Hearing Hudson, his head turned quickly, the short blond pony tail swinging nearly horizontal for a moment. Almost always unrelievedly deadpan, Victor’s face was now ablaze like a six-year-old finding his heart’s desire on Christmas morning.
“He moved his hand!” he grinned. “About twenty minutes ago. I was reading the newspaper to him and I thought I saw something out of the corner of my eye. It was this hand—his left. It moved and then a few seconds later it moved again. It wasn’t a tremor. He moved his fingers and flexed a bit.” He leaned closer. “You moved it, right, Charlie?”
They talked for a few minutes until Victor rather reluctantly stood. Without ever having released it, he bent over and placed Charlie’s hand in Hudson’s as he might a small injured bird.
“Well, here you go.”
***
For the next four hours, Hudson held Charlie’s hand. Or rubbed it, or squeezed it, or gently manipulated the fingers. He stood from time to time and went to the other side of the bed to do the same with his right hand. Very lightly he massaged his forearms and shoulders, as much as the IVs and tubes and bandages allowed. He talked to him. He read to him. He read from magazines. An old U.S. News and World Report, the current New Yorker. He read some homework, Waugh’s A Handful of Dust. He read some poetry that he selected from an anthology, including one he’d never read before by Jorge Luis Borges titled “Plainness.”

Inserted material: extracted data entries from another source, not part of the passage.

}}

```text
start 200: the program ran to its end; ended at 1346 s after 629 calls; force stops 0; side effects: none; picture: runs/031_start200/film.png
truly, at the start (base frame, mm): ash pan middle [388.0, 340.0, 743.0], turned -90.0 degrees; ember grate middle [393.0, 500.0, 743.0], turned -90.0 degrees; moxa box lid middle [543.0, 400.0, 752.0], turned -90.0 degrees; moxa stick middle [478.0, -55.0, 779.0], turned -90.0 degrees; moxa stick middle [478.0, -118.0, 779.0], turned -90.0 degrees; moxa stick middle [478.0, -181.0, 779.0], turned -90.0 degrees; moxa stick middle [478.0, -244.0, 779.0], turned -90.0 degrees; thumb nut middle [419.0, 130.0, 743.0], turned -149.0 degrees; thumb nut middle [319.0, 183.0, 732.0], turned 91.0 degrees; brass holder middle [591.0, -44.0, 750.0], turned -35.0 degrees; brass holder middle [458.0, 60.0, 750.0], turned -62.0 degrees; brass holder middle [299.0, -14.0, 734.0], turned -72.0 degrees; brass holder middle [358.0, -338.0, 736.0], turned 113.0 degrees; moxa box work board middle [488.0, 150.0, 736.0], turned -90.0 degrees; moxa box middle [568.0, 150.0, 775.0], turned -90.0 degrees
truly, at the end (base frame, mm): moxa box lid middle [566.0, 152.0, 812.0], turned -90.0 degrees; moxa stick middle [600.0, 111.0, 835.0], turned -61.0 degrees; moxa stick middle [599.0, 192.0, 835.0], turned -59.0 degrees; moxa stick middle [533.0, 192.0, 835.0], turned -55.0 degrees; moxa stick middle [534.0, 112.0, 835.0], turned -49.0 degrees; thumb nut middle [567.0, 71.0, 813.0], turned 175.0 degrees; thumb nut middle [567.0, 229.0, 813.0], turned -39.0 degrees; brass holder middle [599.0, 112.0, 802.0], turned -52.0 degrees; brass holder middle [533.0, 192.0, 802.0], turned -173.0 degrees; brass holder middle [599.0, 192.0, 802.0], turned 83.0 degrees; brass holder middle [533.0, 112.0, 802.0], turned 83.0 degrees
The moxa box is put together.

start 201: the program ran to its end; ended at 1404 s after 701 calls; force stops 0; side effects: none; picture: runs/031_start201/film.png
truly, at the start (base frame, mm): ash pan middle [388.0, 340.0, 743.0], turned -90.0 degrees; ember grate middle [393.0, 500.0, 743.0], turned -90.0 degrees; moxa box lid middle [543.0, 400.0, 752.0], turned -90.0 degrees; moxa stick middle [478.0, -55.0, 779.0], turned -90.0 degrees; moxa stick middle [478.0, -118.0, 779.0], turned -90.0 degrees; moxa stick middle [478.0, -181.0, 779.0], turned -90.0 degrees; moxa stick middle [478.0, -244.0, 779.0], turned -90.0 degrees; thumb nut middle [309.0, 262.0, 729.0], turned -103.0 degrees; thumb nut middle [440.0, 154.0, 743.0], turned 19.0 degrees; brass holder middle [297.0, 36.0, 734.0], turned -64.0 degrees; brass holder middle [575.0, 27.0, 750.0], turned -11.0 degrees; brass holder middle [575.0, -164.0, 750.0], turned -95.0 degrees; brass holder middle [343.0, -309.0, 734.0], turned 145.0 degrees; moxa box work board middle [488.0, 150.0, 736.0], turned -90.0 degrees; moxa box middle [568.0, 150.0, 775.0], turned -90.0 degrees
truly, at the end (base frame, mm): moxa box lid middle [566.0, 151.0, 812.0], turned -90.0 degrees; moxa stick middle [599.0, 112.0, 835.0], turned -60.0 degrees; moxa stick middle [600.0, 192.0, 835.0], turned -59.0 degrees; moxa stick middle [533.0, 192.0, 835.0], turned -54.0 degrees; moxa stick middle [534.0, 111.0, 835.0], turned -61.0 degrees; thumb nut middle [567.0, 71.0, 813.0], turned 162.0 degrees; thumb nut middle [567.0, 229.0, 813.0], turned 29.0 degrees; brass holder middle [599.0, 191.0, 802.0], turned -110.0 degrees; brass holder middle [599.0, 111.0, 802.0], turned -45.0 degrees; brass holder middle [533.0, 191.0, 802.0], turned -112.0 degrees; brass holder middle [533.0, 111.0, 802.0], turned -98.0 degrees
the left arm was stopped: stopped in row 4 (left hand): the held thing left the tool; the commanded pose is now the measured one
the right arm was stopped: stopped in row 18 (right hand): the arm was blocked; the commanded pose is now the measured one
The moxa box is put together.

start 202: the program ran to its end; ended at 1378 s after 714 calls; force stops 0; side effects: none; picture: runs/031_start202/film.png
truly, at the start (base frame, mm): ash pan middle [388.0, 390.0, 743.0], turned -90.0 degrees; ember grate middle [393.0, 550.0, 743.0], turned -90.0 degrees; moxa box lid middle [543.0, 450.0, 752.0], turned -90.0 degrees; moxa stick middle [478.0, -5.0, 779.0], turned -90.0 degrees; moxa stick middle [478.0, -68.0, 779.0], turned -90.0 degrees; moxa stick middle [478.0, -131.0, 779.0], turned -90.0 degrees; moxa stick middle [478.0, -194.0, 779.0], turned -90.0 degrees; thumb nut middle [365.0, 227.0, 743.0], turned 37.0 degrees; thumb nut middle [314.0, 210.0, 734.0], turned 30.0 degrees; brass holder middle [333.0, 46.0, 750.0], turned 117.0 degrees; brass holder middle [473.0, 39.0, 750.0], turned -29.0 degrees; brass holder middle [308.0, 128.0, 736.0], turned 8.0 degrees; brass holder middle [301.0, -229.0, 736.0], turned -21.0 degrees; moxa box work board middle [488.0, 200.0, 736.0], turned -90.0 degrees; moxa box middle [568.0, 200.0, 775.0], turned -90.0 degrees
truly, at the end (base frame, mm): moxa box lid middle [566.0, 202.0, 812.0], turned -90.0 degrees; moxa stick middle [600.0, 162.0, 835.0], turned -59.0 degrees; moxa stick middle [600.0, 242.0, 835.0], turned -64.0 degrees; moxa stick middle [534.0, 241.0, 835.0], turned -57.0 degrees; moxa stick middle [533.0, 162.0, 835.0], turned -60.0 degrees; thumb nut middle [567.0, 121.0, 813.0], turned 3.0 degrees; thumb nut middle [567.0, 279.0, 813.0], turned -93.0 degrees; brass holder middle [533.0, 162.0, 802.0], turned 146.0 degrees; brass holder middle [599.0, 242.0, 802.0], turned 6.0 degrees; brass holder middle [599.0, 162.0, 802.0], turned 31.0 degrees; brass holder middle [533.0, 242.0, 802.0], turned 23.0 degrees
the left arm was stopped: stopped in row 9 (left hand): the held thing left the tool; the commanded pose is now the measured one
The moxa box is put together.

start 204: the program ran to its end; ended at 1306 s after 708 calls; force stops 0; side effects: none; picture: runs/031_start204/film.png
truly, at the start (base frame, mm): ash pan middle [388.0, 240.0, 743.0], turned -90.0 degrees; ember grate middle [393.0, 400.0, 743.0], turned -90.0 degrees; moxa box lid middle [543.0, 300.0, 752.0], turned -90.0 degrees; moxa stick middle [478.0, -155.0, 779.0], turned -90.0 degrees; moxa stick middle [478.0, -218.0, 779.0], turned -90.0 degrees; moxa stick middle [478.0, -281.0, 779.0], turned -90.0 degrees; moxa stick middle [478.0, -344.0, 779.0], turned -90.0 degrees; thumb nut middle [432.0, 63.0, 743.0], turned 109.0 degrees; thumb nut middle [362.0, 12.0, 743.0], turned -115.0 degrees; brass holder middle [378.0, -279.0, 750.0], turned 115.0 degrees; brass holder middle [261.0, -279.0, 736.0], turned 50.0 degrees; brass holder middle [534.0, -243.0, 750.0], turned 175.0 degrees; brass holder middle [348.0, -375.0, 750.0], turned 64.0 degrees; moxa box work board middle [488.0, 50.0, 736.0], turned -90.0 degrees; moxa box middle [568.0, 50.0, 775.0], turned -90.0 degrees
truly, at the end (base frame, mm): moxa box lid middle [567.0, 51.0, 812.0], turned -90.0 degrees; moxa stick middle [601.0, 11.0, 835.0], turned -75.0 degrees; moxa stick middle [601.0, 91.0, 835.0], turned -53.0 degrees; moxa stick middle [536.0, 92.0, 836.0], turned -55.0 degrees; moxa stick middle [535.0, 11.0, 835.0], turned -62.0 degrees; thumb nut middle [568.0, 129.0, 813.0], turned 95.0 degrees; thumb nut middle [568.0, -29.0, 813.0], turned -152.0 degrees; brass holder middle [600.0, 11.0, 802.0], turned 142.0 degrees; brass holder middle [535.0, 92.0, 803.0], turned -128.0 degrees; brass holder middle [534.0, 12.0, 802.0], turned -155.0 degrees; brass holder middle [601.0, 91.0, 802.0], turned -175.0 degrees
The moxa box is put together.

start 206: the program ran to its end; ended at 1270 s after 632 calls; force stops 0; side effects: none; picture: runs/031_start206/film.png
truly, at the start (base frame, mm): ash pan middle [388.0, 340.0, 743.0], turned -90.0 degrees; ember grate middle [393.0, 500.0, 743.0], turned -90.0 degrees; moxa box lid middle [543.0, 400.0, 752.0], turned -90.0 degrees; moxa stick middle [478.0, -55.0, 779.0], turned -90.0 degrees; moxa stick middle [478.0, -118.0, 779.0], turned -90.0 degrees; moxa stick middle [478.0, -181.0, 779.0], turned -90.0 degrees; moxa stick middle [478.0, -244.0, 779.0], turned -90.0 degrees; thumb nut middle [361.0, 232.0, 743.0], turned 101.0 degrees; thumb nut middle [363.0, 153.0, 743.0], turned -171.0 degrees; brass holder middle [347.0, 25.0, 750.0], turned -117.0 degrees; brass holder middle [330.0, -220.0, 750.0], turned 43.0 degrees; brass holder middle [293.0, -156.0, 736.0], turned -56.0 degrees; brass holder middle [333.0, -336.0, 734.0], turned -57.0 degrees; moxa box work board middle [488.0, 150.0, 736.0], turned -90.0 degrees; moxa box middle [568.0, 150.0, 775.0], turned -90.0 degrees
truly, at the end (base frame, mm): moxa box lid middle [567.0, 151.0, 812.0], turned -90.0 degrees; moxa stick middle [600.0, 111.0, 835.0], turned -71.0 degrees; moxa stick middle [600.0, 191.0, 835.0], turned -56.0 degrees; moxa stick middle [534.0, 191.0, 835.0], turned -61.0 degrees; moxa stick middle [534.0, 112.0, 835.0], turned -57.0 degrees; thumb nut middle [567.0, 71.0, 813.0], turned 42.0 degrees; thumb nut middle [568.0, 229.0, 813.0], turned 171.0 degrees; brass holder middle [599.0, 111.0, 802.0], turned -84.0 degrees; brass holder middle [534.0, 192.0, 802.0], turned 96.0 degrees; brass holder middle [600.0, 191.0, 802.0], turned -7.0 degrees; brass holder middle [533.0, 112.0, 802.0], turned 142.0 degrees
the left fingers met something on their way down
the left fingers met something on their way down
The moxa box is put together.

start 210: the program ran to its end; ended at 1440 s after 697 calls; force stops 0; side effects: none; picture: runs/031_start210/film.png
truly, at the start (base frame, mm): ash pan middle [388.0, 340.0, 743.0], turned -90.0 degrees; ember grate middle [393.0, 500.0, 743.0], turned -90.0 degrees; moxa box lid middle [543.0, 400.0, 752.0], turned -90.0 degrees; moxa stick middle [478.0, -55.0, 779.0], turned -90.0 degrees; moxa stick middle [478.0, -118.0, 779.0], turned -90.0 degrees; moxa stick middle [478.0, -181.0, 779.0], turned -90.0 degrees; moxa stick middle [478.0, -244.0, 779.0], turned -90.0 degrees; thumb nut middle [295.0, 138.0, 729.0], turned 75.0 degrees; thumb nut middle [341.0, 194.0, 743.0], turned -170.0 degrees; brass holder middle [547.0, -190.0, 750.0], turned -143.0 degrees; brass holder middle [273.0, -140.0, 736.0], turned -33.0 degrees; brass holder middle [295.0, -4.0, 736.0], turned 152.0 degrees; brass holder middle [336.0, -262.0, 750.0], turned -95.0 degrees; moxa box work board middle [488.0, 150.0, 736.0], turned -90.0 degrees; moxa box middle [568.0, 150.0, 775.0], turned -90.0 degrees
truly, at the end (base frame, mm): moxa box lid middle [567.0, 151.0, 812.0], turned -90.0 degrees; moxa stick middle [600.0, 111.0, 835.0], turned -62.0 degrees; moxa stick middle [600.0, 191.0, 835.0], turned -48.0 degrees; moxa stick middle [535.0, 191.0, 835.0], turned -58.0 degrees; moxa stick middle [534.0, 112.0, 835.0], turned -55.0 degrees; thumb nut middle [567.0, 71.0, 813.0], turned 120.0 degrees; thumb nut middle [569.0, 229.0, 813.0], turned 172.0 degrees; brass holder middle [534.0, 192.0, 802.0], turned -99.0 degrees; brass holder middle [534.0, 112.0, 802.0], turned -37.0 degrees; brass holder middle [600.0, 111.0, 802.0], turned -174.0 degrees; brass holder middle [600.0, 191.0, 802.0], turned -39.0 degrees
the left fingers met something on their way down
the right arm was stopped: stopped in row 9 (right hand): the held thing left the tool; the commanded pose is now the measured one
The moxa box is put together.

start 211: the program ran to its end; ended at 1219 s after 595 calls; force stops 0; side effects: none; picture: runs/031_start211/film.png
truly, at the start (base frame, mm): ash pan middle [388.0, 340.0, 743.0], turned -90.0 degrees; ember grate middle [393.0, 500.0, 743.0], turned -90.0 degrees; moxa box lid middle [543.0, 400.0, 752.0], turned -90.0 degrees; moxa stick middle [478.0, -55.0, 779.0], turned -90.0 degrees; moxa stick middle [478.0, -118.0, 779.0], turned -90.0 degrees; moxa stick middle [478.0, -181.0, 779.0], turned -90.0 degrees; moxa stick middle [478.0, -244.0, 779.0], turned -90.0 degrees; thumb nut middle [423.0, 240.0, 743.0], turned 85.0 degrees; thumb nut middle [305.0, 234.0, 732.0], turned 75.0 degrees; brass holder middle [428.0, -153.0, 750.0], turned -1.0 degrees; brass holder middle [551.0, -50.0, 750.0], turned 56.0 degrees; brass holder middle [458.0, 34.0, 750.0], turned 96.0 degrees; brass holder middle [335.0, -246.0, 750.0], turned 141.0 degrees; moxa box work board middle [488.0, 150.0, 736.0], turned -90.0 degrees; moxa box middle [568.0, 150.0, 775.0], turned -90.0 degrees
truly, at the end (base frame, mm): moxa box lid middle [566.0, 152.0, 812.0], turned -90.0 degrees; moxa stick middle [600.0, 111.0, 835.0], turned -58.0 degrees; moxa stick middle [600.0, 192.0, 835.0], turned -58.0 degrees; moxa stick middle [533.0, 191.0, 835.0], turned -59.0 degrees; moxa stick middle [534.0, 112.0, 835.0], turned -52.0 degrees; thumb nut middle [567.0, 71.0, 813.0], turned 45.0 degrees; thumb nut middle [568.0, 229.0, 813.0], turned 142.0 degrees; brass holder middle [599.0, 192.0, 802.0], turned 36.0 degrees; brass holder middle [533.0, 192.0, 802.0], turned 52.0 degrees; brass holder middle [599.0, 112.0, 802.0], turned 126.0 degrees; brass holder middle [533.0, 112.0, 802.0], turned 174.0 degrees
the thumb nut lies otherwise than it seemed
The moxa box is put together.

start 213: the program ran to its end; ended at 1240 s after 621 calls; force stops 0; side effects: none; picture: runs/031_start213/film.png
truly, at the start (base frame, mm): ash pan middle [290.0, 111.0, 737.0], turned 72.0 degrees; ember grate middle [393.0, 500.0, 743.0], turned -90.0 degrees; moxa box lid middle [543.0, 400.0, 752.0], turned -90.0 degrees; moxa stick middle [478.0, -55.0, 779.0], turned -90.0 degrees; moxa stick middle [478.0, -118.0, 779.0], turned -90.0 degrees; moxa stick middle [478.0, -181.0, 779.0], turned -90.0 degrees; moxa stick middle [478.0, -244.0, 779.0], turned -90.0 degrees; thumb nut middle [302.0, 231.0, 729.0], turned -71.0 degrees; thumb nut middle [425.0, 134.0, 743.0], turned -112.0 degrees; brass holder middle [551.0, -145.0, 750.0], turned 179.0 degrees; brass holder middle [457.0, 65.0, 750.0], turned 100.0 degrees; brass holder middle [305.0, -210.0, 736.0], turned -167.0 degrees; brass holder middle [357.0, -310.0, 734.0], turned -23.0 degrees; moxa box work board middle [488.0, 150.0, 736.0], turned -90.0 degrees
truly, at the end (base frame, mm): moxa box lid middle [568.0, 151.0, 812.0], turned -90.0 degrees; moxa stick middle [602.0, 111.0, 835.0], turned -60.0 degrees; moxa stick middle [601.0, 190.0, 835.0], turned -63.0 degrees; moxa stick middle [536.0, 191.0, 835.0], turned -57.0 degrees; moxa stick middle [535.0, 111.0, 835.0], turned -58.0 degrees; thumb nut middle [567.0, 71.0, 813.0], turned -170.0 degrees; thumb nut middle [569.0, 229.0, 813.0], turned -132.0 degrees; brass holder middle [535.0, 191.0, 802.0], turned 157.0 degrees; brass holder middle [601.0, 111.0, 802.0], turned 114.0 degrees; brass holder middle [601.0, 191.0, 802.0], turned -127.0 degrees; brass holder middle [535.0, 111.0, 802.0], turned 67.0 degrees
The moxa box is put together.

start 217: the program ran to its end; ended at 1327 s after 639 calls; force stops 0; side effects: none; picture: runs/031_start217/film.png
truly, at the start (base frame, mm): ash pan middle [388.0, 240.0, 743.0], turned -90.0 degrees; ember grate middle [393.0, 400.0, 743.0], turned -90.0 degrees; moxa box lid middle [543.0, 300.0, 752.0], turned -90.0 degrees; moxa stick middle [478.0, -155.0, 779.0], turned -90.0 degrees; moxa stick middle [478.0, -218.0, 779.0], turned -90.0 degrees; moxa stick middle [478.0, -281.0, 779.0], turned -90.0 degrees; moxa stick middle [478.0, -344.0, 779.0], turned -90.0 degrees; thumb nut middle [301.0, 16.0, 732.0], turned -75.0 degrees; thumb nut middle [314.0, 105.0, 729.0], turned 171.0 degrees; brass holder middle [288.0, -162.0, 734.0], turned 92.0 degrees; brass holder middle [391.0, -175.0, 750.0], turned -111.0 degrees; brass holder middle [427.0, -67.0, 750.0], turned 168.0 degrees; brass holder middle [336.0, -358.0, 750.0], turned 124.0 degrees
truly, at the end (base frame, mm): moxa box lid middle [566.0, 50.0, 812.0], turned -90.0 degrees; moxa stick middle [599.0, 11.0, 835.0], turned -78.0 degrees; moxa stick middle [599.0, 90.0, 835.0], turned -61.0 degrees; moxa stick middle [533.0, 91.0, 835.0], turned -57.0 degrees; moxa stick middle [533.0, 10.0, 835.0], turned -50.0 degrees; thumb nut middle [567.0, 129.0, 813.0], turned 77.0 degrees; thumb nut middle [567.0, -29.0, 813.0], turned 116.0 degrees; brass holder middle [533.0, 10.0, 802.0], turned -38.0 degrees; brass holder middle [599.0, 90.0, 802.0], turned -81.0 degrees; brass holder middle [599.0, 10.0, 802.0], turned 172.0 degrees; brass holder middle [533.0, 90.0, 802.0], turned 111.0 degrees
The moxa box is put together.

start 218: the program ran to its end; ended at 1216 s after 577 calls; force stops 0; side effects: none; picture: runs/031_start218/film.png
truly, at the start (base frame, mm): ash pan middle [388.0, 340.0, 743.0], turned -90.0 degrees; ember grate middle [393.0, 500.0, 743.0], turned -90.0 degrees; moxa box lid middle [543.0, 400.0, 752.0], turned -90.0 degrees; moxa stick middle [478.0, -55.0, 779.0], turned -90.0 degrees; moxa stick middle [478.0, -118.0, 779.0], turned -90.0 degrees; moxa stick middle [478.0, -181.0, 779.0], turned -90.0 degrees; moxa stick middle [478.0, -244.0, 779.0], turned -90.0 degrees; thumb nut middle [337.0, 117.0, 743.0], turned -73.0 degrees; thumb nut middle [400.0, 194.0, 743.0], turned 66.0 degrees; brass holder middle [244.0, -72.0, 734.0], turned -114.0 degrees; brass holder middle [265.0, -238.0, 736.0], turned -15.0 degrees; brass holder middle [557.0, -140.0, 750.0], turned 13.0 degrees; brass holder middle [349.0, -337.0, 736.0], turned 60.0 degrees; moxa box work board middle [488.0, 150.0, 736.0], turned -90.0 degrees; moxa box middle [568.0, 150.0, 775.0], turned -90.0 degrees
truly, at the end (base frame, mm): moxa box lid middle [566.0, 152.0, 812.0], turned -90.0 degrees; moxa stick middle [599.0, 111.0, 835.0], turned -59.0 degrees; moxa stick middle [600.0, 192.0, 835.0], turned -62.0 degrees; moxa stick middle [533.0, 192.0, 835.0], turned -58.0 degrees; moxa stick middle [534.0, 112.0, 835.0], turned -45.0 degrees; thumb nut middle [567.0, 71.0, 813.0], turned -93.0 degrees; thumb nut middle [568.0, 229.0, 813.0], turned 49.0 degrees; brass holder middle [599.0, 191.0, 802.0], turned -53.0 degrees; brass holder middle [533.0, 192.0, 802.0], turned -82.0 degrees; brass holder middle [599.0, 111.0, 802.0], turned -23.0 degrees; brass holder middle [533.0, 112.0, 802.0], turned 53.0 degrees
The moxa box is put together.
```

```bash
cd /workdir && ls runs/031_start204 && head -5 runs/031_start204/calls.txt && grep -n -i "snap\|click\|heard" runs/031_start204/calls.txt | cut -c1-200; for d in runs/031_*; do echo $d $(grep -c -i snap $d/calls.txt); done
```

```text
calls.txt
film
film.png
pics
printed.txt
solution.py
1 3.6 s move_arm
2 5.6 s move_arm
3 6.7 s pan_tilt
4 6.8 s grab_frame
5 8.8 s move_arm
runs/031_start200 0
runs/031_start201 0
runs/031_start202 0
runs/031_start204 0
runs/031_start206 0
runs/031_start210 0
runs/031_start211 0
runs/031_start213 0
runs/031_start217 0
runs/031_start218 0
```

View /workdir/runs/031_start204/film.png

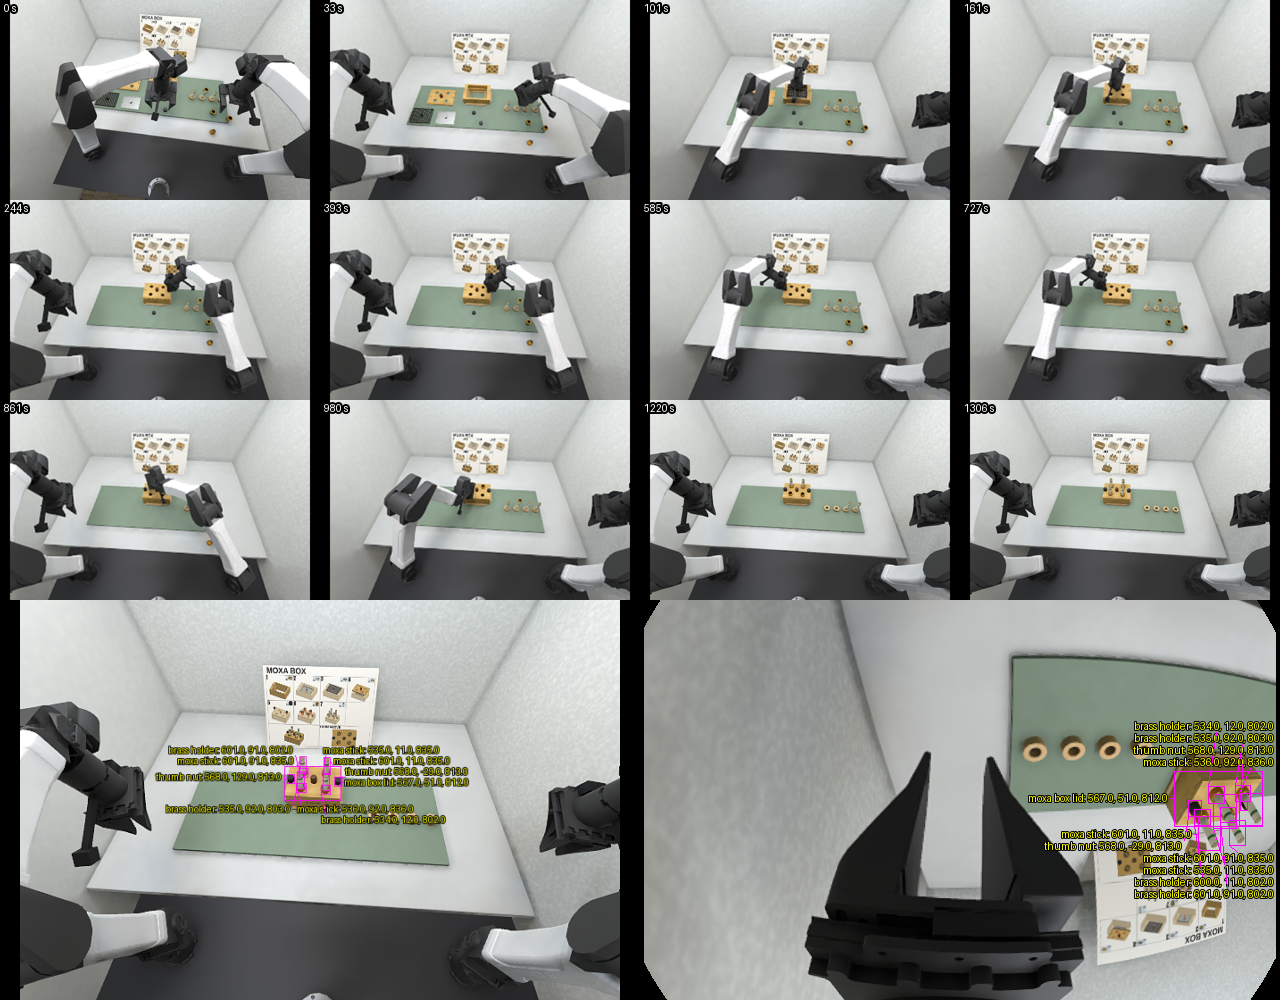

When his voice became hoarse, he placed the lightweight headset on Charlie’s ears and played a couple of his favorite CDs.
As he watched his friend’s face, his arms and hands, hoping for the slightest sign, he went over and over again both the frustrations and the frightening progress of the morning’s conversations.
Just before he’d had to leave for the hospital, Dan Gardiner had returned Libby’s call. He was stunned to hear her news but wasted no time in telling her what he could.
He had
received Charlie’s letter about a month before and had made a calendar note to call as soon as he got back. He had no idea what changes he intended to the will. As it currently stood, the entire tract of eighty-five acres east of Seagrove would accrue to the estate of his cousin Peter Cullen and, unless the will were altered before Charlie’s death, would pass to his heirs.
“He has one son, Charlie’s namesake, I believe?”
“Yes,” Libby had said. She had thanked him and cut short his baffled questions. “You know that you can trust me with this information, Dan. I won’t abuse your confidence and you can trust that Charlie would want me to know this. I promise I’ll be in touch soon. Thank you again.”
***
Camilla was to come at two, and Hudson grew anxious for her arrival.
He felt as though he might rip apart. Part of him seemed connected at least as directly to Charlie as any one of the tubes that webbed his upper body and pierced his wrists. But another part of him wanted to be out doing something. Exactly what, he wasn’t yet certain, but in his gut, he knew that this nightmare wasn’t over.
It had expanded.
How could Sydney and Chaz possibly know, if his own attorney didn’t, that Charlie intended any changes to his will beyond leaving them his house and some extremely generous financial settlement? People didn’t casually murder their relatives on the possibility that they might inherit quite substantially but not entirely. And even if they could, indeed, somehow know that he was planning to dispose of the land otherwise, perhaps, as Libby posed, as a low-development resort or even a wilderness preserve, what possible connection could the svelte young Cullens have to somebody like Lukerson?
***
When Camilla got there, he didn’t leave.
At 2:25, Hudson moistened Charlie’s lips with some crushed ice in a paper towel and then rubbed a little Carmex on them. Camilla sat holding his left hand, lightly scratching the palm with her fingertips.
Hudson walked across the room to throw the towel away and as soon as he turned back Charlie opened his eyes.